Figures de style

Pourquoi le grunge?

Le négligé est la marque des années 1990, époque qu’on croyait révolue. Mais aujourd’hui des designers aussi influents que Dries Van Noten et Hedi Slimane s’inspirent de cette ère où le débraillé faisait figure de distinction. Quel feu cherchent-ils? Notre chroniqueuse Valérie Fromont a son idée

Il fallait bien s’y attendre. Après une nostalgie éperdue des 80’s, voilà que les années 90 reviennent. Des designers influents comme Hedi Slimane et Dries Van Noten le disent. Et les jeunes de 20 ans le montrent. Des expos de photo ravivent le grain si particulier de cette décennie (Juergen Teller à l’ICA de Londres). Mais de quoi se souvient-on, au juste? Ni des tailleurs tristes gris souris qui tentaient de faire passer les femmes pour des hommes comme les autres, ni des senteurs unisexes. Ce que 2013 a retenu de 1993, c’est le grunge. C’est cette couverture du magazine The Face sur laquelle Kurt Cobain pose en robe à fleurs, barbu, le cheveu en pleine déliquescence, la clope fatiguée et l’œil charbonneux qui offre en spectacle les lendemains d’hier.

Qu’est-ce que nous raconte le grunge d’aujourd’hui? Que des garçons et des filles de 20 ans rêvent d’une époque qu’ils sont trop jeunes pour avoir connue, mais suffisamment âgés pour l’avoir entraperçue et idéalisée. A la manière d’une image subliminale, elle a donné une couleur indélébile à leur paysage esthétique, elle a baigné de leur empreinte diffuse leurs premières émotions. Et aujourd’hui, ils veulent leur part de ce rêve fugace. Comment peut-on être, à 20 ans, nostalgique de ce que l’on n’a pas connu? La puissance de l’imaginaire déployé par ce que l’on a seulement entrevu est immense: elle se nourrit de cette matière dense, mouvante, protéiforme et inépuisable du fantasme. De nos projections, de nos silences, de nos arrière-mondes.
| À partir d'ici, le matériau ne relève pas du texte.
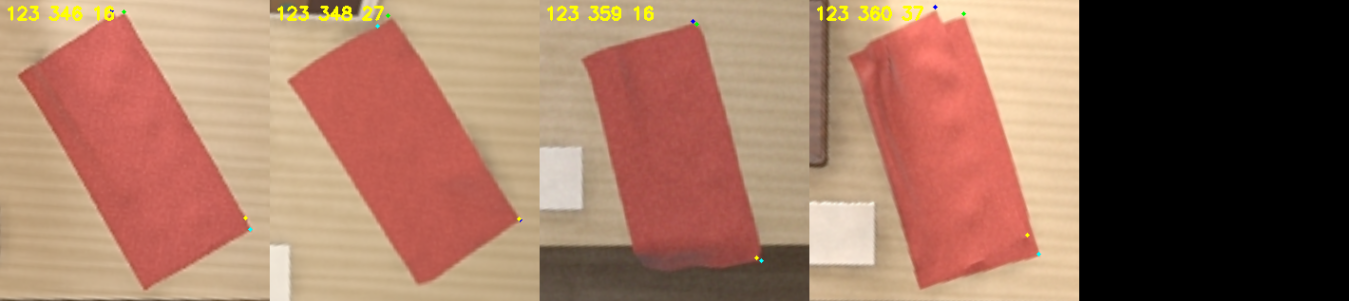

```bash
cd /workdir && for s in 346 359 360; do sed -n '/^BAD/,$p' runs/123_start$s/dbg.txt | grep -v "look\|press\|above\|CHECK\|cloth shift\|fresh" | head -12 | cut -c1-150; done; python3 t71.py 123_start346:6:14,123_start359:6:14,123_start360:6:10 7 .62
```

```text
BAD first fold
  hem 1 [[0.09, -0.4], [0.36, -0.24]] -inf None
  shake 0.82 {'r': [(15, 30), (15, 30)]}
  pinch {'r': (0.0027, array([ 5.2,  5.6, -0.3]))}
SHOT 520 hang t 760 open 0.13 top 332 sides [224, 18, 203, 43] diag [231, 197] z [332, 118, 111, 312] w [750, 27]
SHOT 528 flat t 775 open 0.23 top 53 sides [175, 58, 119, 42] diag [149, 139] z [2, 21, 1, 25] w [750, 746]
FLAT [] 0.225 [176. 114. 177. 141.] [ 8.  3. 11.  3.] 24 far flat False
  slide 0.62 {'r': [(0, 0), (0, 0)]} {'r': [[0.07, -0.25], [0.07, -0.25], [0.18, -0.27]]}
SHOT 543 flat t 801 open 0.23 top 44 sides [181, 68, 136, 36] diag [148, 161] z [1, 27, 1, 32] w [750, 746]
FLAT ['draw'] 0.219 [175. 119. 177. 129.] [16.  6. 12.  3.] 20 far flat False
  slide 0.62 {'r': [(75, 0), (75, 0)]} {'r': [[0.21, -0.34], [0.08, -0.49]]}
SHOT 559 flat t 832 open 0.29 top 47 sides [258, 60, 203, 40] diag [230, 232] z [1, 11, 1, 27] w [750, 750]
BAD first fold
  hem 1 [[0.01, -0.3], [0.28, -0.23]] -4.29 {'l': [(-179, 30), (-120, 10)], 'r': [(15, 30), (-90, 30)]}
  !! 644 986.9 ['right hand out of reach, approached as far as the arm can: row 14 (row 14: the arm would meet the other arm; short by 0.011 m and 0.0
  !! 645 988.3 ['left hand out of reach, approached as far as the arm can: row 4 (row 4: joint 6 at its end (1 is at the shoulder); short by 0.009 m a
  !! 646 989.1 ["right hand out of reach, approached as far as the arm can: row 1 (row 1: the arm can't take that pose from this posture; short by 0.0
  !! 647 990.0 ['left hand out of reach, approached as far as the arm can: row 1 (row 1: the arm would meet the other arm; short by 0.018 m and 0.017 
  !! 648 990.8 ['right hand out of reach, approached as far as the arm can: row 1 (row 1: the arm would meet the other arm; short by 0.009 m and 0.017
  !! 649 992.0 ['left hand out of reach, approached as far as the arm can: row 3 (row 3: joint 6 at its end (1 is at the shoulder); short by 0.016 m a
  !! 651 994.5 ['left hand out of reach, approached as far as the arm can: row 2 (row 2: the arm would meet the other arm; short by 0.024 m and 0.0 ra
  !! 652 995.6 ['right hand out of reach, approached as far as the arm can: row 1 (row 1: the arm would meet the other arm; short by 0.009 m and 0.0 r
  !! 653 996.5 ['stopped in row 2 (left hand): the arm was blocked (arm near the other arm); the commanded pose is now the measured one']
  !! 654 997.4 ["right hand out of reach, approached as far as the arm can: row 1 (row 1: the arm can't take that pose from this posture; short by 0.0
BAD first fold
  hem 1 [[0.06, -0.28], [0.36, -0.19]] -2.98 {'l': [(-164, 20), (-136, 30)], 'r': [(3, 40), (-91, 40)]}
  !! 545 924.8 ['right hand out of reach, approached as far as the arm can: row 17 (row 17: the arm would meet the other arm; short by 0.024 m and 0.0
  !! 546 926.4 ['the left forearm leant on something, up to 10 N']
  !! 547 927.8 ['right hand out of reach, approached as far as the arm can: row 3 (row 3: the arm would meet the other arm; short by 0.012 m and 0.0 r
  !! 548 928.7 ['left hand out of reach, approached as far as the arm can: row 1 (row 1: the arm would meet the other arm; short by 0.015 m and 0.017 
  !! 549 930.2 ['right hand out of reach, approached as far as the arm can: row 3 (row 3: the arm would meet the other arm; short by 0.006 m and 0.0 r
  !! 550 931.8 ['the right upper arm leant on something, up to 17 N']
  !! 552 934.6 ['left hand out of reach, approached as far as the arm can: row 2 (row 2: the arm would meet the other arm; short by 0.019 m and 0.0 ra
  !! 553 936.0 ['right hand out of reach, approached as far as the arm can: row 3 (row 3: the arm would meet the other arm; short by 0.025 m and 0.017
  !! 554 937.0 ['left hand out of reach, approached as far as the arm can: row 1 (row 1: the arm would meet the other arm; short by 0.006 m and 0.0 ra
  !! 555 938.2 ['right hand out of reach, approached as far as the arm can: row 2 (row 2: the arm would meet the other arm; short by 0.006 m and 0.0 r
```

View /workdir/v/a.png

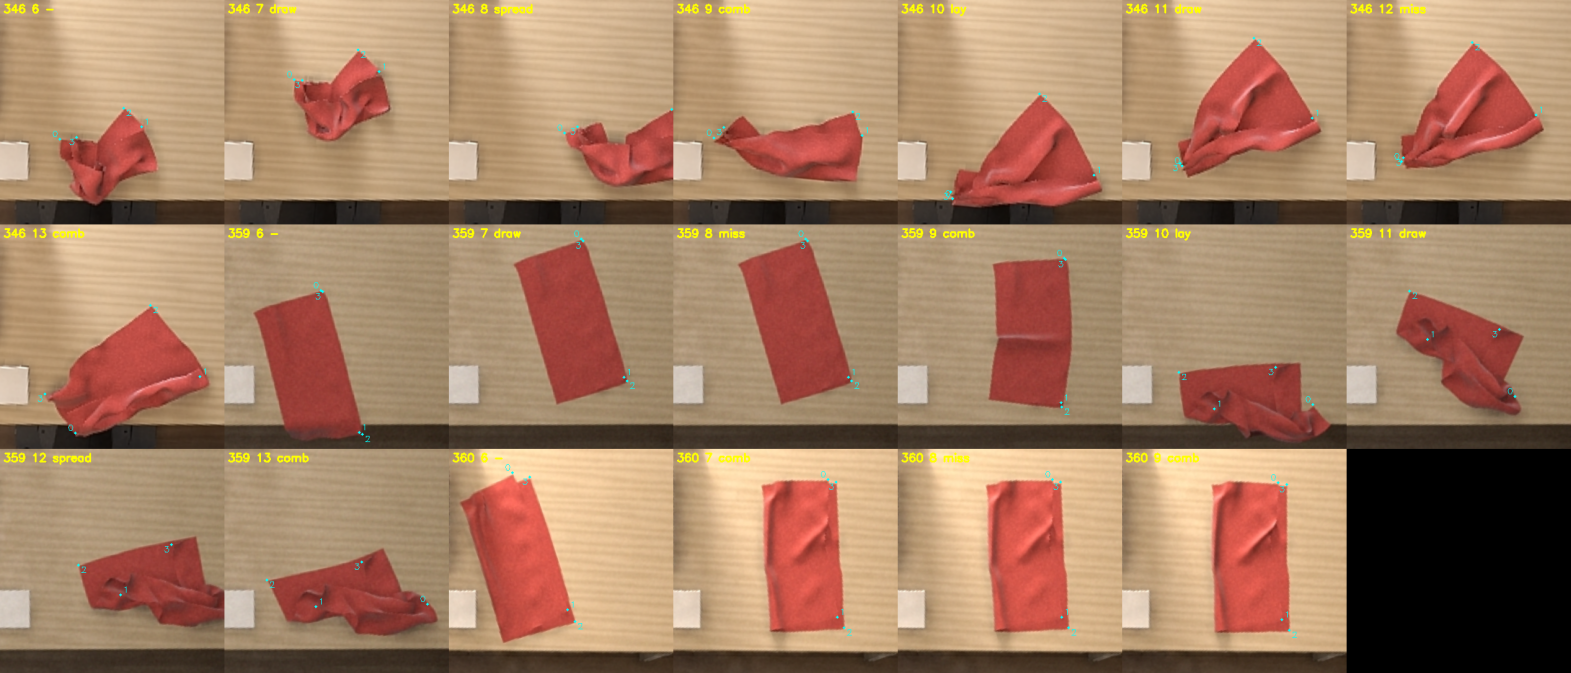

Je n’ai plus 20 ans. Le grunge, je l’ai connu à 15 ans lorsqu’il battait son plein dans les années 1990. Je volais alors les pulls de mon frère aîné pour m’en faire des robes. A 20 ans, j’étais enfin mûre pour la nostalgie de mon enfance: je volais les pattes d’eph’ de ma mère et tout ce qui évoquait de près ou de loin les années 70 était culte. A 30 ans, je regardais les jeunes de 20 ans mettre des épaulettes, du jaune fluo et des lunettes Wayfarer avec circonspection. Moi qui avais connu les années 80, je m’étonnais – je m’indignais! – que l’on puisse convoquer des années aussi clinquantes et mal sapées. La relecture des 80’s à peine digérée, voilà que le grunge des années 90 distille à nouveau ses relents débraillés. Dans la rue, partout, des chemises en flanelle tartan sur des robes de rien du tout. Des garçons qui se laissent pousser les cheveux, des filles qui mettent des boots de garçon et volent peut-être les pulls de leur grand frère. Ambiance cracra, blafarde, érotique. Aux défilés, des designers de 40 ans dessinent des habits dispendieux pour des dames qui veulent ressembler aux filles de 20 ans qui s’habillent dans les friperies. Le grunge, une esthétique canonisée, figée sous cloche comme un bibelot précieux alors même qu’elle s’est construite sur un désir de laisser-aller. Comme une image qu’on fixe dans sa rétine et qu’on aménage dans sa mémoire de peur qu’elle ne s’en aille. Le grunge, s’en souvient-on, c’était avant tout des garçons et des filles qui n’entendaient pas leur mère leur dire d’aller se laver les cheveux, parce qu’ils jouaient de la guitare trop fort.